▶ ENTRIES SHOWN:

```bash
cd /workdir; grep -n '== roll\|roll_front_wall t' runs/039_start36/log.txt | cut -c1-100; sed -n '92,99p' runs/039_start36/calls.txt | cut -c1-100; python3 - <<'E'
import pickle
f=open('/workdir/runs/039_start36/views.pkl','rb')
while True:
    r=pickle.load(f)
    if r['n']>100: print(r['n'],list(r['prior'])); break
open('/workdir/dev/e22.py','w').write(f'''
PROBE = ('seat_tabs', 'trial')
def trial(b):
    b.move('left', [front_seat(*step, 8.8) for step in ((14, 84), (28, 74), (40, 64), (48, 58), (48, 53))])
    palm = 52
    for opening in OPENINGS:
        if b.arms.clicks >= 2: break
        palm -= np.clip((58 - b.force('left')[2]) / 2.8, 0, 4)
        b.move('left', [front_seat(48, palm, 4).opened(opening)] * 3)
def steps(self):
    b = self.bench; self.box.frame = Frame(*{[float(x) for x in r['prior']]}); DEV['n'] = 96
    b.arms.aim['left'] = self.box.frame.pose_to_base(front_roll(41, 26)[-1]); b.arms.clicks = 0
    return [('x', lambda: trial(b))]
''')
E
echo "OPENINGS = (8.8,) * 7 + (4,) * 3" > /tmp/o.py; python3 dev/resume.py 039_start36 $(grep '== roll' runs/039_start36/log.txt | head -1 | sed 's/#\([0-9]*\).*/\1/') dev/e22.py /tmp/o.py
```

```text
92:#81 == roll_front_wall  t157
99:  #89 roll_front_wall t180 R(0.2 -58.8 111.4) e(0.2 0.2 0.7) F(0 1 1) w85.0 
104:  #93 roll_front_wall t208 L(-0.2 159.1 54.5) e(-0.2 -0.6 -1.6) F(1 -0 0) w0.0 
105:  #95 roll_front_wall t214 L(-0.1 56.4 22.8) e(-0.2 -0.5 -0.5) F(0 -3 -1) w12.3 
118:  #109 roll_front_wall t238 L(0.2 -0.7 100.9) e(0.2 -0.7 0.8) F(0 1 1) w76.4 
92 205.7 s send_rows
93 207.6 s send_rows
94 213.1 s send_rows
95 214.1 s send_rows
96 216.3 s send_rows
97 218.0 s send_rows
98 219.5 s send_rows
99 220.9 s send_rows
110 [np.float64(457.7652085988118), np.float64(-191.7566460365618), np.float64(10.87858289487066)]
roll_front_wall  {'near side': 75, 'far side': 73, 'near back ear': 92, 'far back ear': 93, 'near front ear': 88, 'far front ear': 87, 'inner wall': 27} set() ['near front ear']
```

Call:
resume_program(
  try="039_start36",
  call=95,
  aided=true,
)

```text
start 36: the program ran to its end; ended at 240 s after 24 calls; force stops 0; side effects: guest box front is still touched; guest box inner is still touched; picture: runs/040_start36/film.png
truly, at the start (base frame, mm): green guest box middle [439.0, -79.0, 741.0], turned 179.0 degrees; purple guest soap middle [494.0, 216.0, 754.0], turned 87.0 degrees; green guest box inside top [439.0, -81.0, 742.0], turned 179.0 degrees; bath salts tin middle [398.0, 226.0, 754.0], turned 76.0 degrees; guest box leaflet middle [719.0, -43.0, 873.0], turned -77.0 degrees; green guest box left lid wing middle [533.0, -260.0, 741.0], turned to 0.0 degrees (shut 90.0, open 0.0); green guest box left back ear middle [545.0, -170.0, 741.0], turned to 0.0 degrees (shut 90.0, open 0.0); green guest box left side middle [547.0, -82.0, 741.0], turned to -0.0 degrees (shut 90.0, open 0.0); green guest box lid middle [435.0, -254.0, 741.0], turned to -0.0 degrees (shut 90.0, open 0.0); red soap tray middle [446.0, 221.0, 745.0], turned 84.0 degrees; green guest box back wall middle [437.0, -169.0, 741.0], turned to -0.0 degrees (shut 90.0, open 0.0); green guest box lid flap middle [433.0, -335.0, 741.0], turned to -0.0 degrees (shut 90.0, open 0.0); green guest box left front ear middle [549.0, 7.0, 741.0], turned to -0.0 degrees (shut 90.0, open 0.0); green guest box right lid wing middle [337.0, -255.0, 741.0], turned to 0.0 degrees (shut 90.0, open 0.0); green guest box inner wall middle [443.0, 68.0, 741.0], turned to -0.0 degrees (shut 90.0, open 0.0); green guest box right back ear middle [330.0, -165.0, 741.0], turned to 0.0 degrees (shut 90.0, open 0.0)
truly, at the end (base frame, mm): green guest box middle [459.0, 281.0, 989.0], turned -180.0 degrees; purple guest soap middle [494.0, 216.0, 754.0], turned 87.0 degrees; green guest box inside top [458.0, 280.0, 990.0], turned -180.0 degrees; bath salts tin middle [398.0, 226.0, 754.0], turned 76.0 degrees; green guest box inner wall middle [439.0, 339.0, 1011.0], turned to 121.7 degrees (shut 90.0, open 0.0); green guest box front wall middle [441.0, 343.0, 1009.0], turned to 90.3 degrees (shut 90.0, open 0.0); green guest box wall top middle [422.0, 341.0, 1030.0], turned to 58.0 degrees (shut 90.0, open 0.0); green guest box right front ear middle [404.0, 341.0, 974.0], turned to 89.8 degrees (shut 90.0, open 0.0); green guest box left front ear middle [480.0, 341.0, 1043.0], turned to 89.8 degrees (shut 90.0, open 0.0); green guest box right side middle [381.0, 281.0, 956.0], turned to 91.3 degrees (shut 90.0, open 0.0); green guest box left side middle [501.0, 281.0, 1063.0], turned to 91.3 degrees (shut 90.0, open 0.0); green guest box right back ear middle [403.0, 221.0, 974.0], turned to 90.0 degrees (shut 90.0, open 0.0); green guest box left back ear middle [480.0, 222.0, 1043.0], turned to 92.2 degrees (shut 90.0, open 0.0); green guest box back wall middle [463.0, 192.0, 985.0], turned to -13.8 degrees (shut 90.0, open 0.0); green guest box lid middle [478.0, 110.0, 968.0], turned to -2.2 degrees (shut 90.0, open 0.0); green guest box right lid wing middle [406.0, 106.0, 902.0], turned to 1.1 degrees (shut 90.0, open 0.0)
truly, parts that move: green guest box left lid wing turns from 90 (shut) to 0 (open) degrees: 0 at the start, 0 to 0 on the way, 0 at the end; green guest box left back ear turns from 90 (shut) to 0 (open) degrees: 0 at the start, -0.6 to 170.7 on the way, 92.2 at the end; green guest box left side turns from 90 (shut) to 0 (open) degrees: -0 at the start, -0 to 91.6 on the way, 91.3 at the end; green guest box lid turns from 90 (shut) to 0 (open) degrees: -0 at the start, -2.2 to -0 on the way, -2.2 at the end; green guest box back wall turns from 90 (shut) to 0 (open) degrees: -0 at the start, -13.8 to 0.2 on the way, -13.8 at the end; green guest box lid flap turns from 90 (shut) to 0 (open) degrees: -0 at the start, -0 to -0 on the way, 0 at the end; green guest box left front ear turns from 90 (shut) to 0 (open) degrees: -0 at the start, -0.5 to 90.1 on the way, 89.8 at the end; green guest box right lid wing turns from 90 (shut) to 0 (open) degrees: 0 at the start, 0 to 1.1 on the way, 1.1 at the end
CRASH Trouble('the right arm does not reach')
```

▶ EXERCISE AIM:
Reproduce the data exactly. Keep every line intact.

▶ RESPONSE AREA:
```bash
cd /workdir; grep -n '== roll\|roll_front_wall t' runs/039_start36/log.txt | cut -c1-100; sed -n '92,99p' runs/039_start36/calls.txt | cut -c1-100; python3 - <<'E'
import pickle
f=open('/workdir/runs/039_start36/views.pkl','rb')
while True:
    r=pickle.load(f)
    if r['n']>100: print(r['n'],list(r['prior'])); break
open('/workdir/dev/e22.py','w').write(f'''
PROBE = ('seat_tabs', 'trial')
def trial(b):
    b.move('left', [front_seat(*step, 8.8) for step in ((14, 84), (28, 74), (40, 64), (48, 58), (48, 53))])
    palm = 52
    for opening in OPENINGS:
        if b.arms.clicks >= 2: break
        palm -= np.clip((58 - b.force('left')[2]) / 2.8, 0, 4)
        b.move('left', [front_seat(48, palm, 4).opened(opening)] * 3)
def steps(self):
    b = self.bench; self.box.frame = Frame(*{[float(x) for x in r['prior']]}); DEV['n'] = 96
    b.arms.aim['left'] = self.box.frame.pose_to_base(front_roll(41, 26)[-1]); b.arms.clicks = 0
    return [('x', lambda: trial(b))]
''')
E
echo "OPENINGS = (8.8,) * 7 + (4,) * 3" > /tmp/o.py; python3 dev/resume.py 039_start36 $(grep '== roll' runs/039_start36/log.txt | head -1 | sed 's/#\([0-9]*\).*/\1/') dev/e22.py /tmp/o.py
```

```text
92:#81 == roll_front_wall  t157
99:  #89 roll_front_wall t180 R(0.2 -58.8 111.4) e(0.2 0.2 0.7) F(0 1 1) w85.0 
104:  #93 roll_front_wall t208 L(-0.2 159.1 54.5) e(-0.2 -0.6 -1.6) F(1 -0 0) w0.0 
105:  #95 roll_front_wall t214 L(-0.1 56.4 22.8) e(-0.2 -0.5 -0.5) F(0 -3 -1) w12.3 
118:  #109 roll_front_wall t238 L(0.2 -0.7 100.9) e(0.2 -0.7 0.8) F(0 1 1) w76.4 
92 205.7 s send_rows
93 207.6 s send_rows
94 213.1 s send_rows
95 214.1 s send_rows
96 216.3 s send_rows
97 218.0 s send_rows
98 219.5 s send_rows
99 220.9 s send_rows
110 [np.float64(457.7652085988118), np.float64(-191.7566460365618), np.float64(10.87858289487066)]
roll_front_wall  {'near side': 75, 'far side': 73, 'near back ear': 92, 'far back ear': 93, 'near front ear': 88, 'far front ear': 87, 'inner wall': 27} set() ['near front ear']
```

Call:
resume_program(
  try="039_start36",
  call=95,
  aided=true,
)

```text
start 36: the program ran to its end; ended at 240 s after 24 calls; force stops 0; side effects: guest box front is still touched; guest box inner is still touched; picture: runs/040_start36/film.png
truly, at the start (base frame, mm): green guest box middle [439.0, -79.0, 741.0], turned 179.0 degrees; purple guest soap middle [494.0, 216.0, 754.0], turned 87.0 degrees; green guest box inside top [439.0, -81.0, 742.0], turned 179.0 degrees; bath salts tin middle [398.0, 226.0, 754.0], turned 76.0 degrees; guest box leaflet middle [719.0, -43.0, 873.0], turned -77.0 degrees; green guest box left lid wing middle [533.0, -260.0, 741.0], turned to 0.0 degrees (shut 90.0, open 0.0); green guest box left back ear middle [545.0, -170.0, 741.0], turned to 0.0 degrees (shut 90.0, open 0.0); green guest box left side middle [547.0, -82.0, 741.0], turned to -0.0 degrees (shut 90.0, open 0.0); green guest box lid middle [435.0, -254.0, 741.0], turned to -0.0 degrees (shut 90.0, open 0.0); red soap tray middle [446.0, 221.0, 745.0], turned 84.0 degrees; green guest box back wall middle [437.0, -169.0, 741.0], turned to -0.0 degrees (shut 90.0, open 0.0); green guest box lid flap middle [433.0, -335.0, 741.0], turned to -0.0 degrees (shut 90.0, open 0.0); green guest box left front ear middle [549.0, 7.0, 741.0], turned to -0.0 degrees (shut 90.0, open 0.0); green guest box right lid wing middle [337.0, -255.0, 741.0], turned to 0.0 degrees (shut 90.0, open 0.0); green guest box inner wall middle [443.0, 68.0, 741.0], turned to -0.0 degrees (shut 90.0, open 0.0); green guest box right back ear middle [330.0, -165.0, 741.0], turned to 0.0 degrees (shut 90.0, open 0.0)
truly, at the end (base frame, mm): green guest box middle [459.0, 281.0, 989.0], turned -180.0 degrees; purple guest soap middle [494.0, 216.0, 754.0], turned 87.0 degrees; green guest box inside top [458.0, 280.0, 990.0], turned -180.0 degrees; bath salts tin middle [398.0, 226.0, 754.0], turned 76.0 degrees; green guest box inner wall middle [439.0, 339.0, 1011.0], turned to 121.7 degrees (shut 90.0, open 0.0); green guest box front wall middle [441.0, 343.0, 1009.0], turned to 90.3 degrees (shut 90.0, open 0.0); green guest box wall top middle [422.0, 341.0, 1030.0], turned to 58.0 degrees (shut 90.0, open 0.0); green guest box right front ear middle [404.0, 341.0, 974.0], turned to 89.8 degrees (shut 90.0, open 0.0); green guest box left front ear middle [480.0, 341.0, 1043.0], turned to 89.8 degrees (shut 90.0, open 0.0); green guest box right side middle [381.0, 281.0, 956.0], turned to 91.3 degrees (shut 90.0, open 0.0); green guest box left side middle [501.0, 281.0, 1063.0], turned to 91.3 degrees (shut 90.0, open 0.0); green guest box right back ear middle [403.0, 221.0, 974.0], turned to 90.0 degrees (shut 90.0, open 0.0); green guest box left back ear middle [480.0, 222.0, 1043.0], turned to 92.2 degrees (shut 90.0, open 0.0); green guest box back wall middle [463.0, 192.0, 985.0], turned to -13.8 degrees (shut 90.0, open 0.0); green guest box lid middle [478.0, 110.0, 968.0], turned to -2.2 degrees (shut 90.0, open 0.0); green guest box right lid wing middle [406.0, 106.0, 902.0], turned to 1.1 degrees (shut 90.0, open 0.0)
truly, parts that move: green guest box left lid wing turns from 90 (shut) to 0 (open) degrees: 0 at the start, 0 to 0 on the way, 0 at the end; green guest box left back ear turns from 90 (shut) to 0 (open) degrees: 0 at the start, -0.6 to 170.7 on the way, 92.2 at the end; green guest box left side turns from 90 (shut) to 0 (open) degrees: -0 at the start, -0 to 91.6 on the way, 91.3 at the end; green guest box lid turns from 90 (shut) to 0 (open) degrees: -0 at the start, -2.2 to -0 on the way, -2.2 at the end; green guest box back wall turns from 90 (shut) to 0 (open) degrees: -0 at the start, -13.8 to 0.2 on the way, -13.8 at the end; green guest box lid flap turns from 90 (shut) to 0 (open) degrees: -0 at the start, -0 to -0 on the way, 0 at the end; green guest box left front ear turns from 90 (shut) to 0 (open) degrees: -0 at the start, -0.5 to 90.1 on the way, 89.8 at the end; green guest box right lid wing turns from 90 (shut) to 0 (open) degrees: 0 at the start, 0 to 1.1 on the way, 1.1 at the end
CRASH Trouble('the right arm does not reach')
```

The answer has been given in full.